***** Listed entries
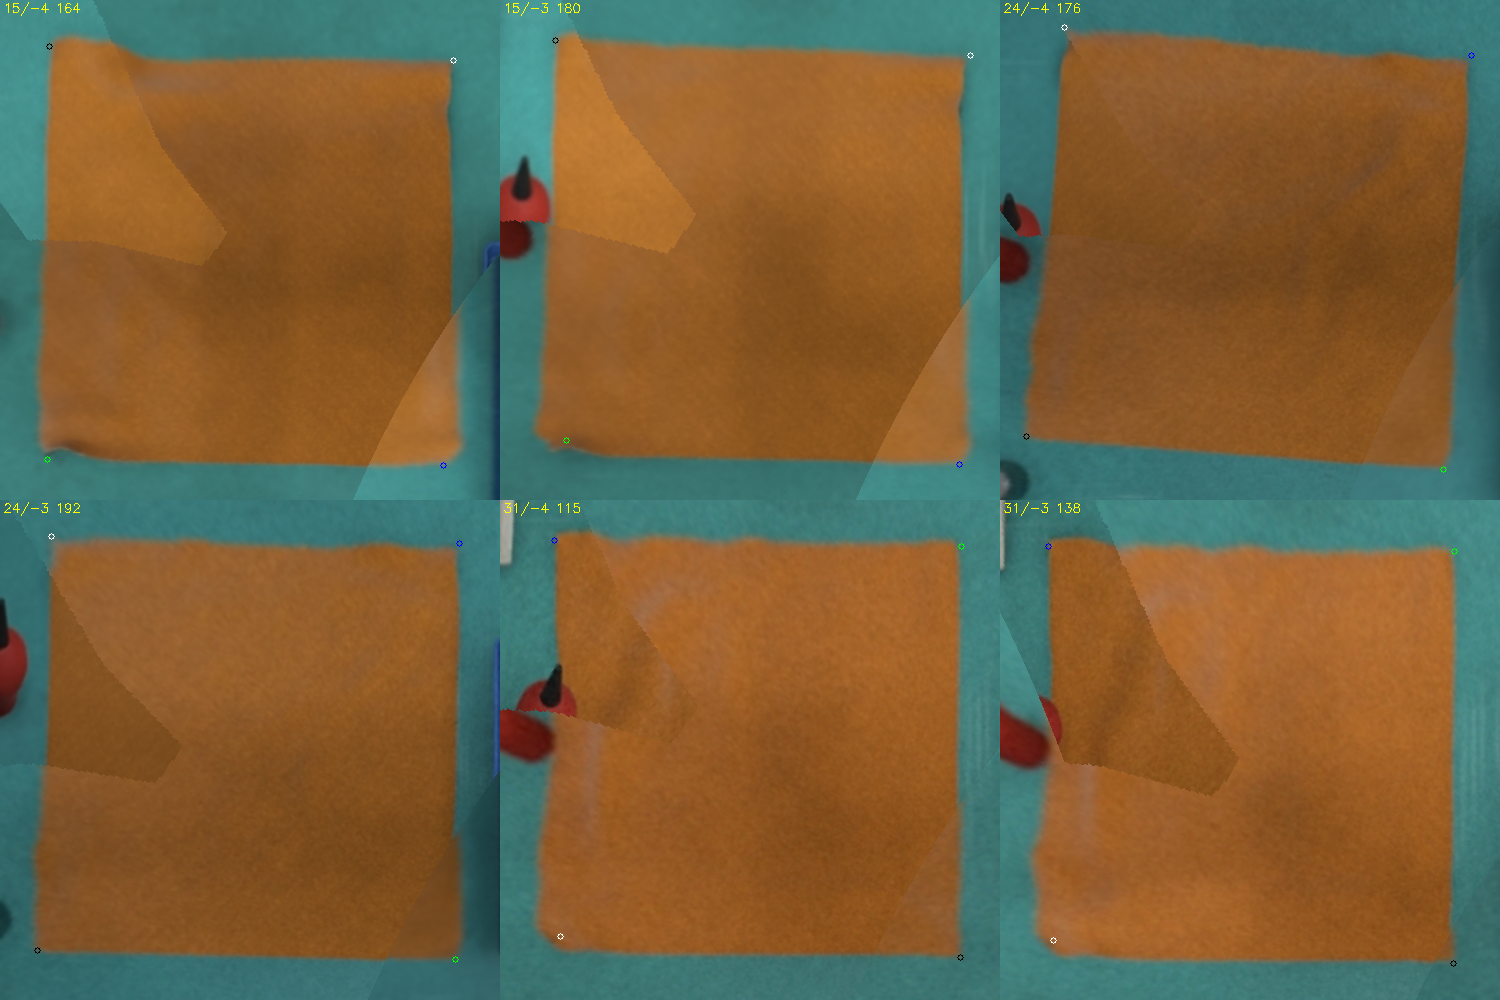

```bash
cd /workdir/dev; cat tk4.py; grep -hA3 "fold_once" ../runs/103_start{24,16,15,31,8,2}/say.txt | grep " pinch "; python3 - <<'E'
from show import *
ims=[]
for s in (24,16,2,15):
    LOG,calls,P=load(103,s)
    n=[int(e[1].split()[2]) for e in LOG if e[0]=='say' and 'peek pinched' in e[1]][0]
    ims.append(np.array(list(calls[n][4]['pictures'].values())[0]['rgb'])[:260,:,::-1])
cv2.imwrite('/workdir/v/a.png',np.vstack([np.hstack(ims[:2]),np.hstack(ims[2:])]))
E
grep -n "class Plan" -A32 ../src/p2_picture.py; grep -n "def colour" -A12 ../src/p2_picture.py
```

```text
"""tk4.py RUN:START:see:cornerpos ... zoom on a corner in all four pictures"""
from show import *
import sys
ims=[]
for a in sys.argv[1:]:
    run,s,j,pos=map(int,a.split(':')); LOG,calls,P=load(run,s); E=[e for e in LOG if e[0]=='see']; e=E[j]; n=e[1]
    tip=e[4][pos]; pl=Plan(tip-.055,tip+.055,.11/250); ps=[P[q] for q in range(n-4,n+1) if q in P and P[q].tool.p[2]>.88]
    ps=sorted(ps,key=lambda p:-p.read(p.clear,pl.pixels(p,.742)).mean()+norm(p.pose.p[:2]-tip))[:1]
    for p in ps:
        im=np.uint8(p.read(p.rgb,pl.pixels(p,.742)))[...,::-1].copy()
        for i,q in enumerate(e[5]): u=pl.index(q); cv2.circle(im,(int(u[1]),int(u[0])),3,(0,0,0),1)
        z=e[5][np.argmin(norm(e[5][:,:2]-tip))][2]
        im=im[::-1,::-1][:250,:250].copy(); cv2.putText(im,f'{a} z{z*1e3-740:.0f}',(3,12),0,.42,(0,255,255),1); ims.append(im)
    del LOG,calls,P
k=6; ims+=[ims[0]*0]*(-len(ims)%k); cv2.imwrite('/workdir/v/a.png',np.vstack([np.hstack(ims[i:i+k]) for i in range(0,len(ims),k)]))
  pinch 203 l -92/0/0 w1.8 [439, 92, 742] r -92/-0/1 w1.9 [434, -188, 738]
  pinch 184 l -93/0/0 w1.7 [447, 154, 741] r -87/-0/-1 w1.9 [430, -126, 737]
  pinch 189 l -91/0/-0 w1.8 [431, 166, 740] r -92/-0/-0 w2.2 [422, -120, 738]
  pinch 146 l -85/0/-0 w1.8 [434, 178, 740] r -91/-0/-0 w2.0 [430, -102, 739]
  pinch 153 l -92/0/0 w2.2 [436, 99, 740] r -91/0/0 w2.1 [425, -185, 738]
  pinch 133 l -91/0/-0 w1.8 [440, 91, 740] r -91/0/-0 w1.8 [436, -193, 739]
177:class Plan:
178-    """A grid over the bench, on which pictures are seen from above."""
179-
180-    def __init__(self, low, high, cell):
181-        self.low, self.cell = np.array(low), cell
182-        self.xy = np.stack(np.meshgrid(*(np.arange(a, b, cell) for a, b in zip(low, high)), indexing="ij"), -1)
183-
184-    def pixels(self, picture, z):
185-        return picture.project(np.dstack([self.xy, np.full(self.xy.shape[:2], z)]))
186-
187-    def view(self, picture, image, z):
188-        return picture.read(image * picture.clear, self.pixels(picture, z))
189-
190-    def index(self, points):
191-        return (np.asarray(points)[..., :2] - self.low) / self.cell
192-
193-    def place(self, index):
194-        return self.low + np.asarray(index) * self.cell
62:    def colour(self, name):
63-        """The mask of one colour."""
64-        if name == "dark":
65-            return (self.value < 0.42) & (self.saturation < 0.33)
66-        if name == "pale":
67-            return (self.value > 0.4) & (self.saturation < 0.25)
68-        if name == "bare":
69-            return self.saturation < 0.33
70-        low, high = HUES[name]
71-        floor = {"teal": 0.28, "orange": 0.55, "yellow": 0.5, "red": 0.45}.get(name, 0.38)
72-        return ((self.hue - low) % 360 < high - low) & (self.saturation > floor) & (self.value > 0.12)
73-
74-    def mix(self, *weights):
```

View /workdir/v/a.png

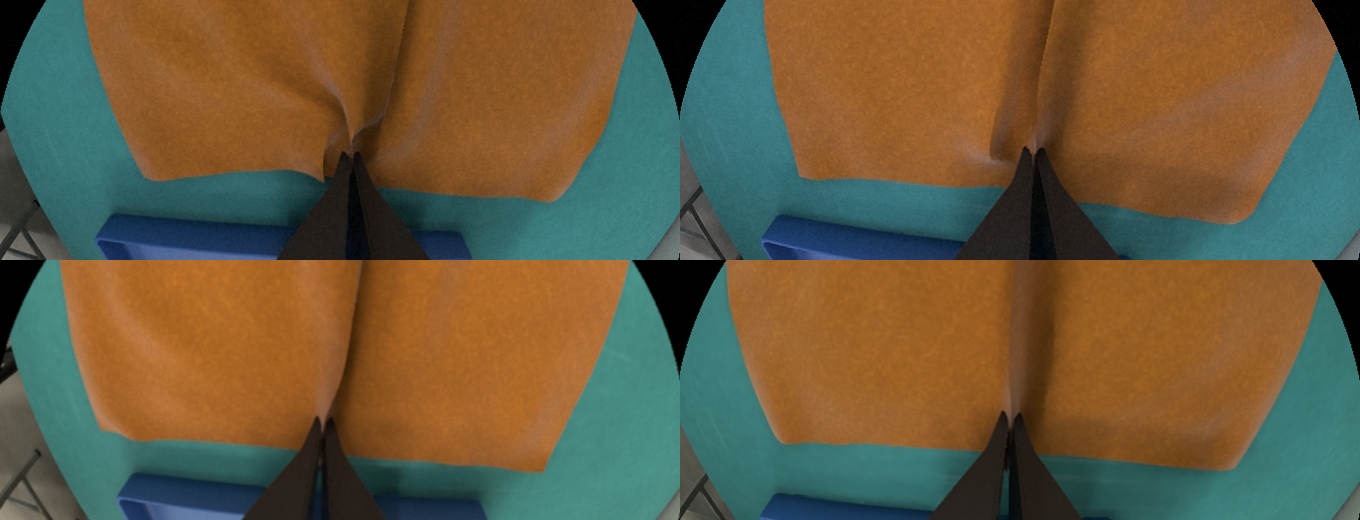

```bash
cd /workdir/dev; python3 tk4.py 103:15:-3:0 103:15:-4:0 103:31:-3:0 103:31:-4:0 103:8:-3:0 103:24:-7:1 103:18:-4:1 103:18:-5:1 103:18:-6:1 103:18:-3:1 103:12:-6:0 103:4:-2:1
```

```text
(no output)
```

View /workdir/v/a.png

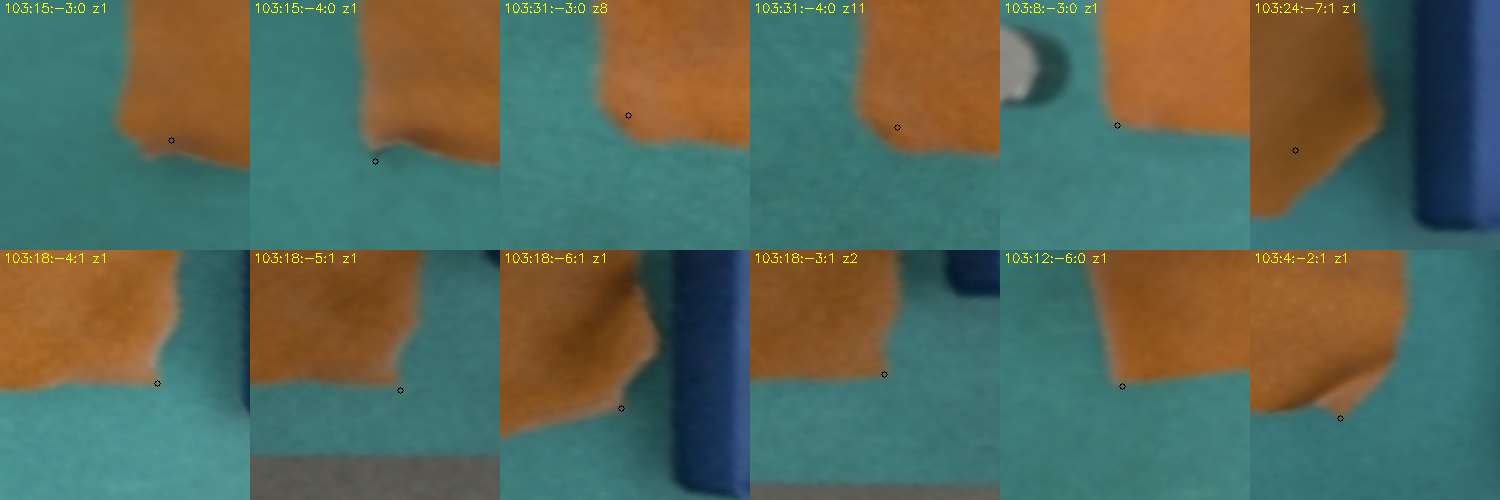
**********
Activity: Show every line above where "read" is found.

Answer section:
    ps=sorted(ps,key=lambda p:-p.read(p.clear,pl.pixels(p,.742)).mean()+norm(p.pose.p[:2]-tip))[:1]
        im=np.uint8(p.read(p.rgb,pl.pixels(p,.742)))[...,::-1].copy()
188-        return picture.read(image * picture.clear, self.pixels(picture, z))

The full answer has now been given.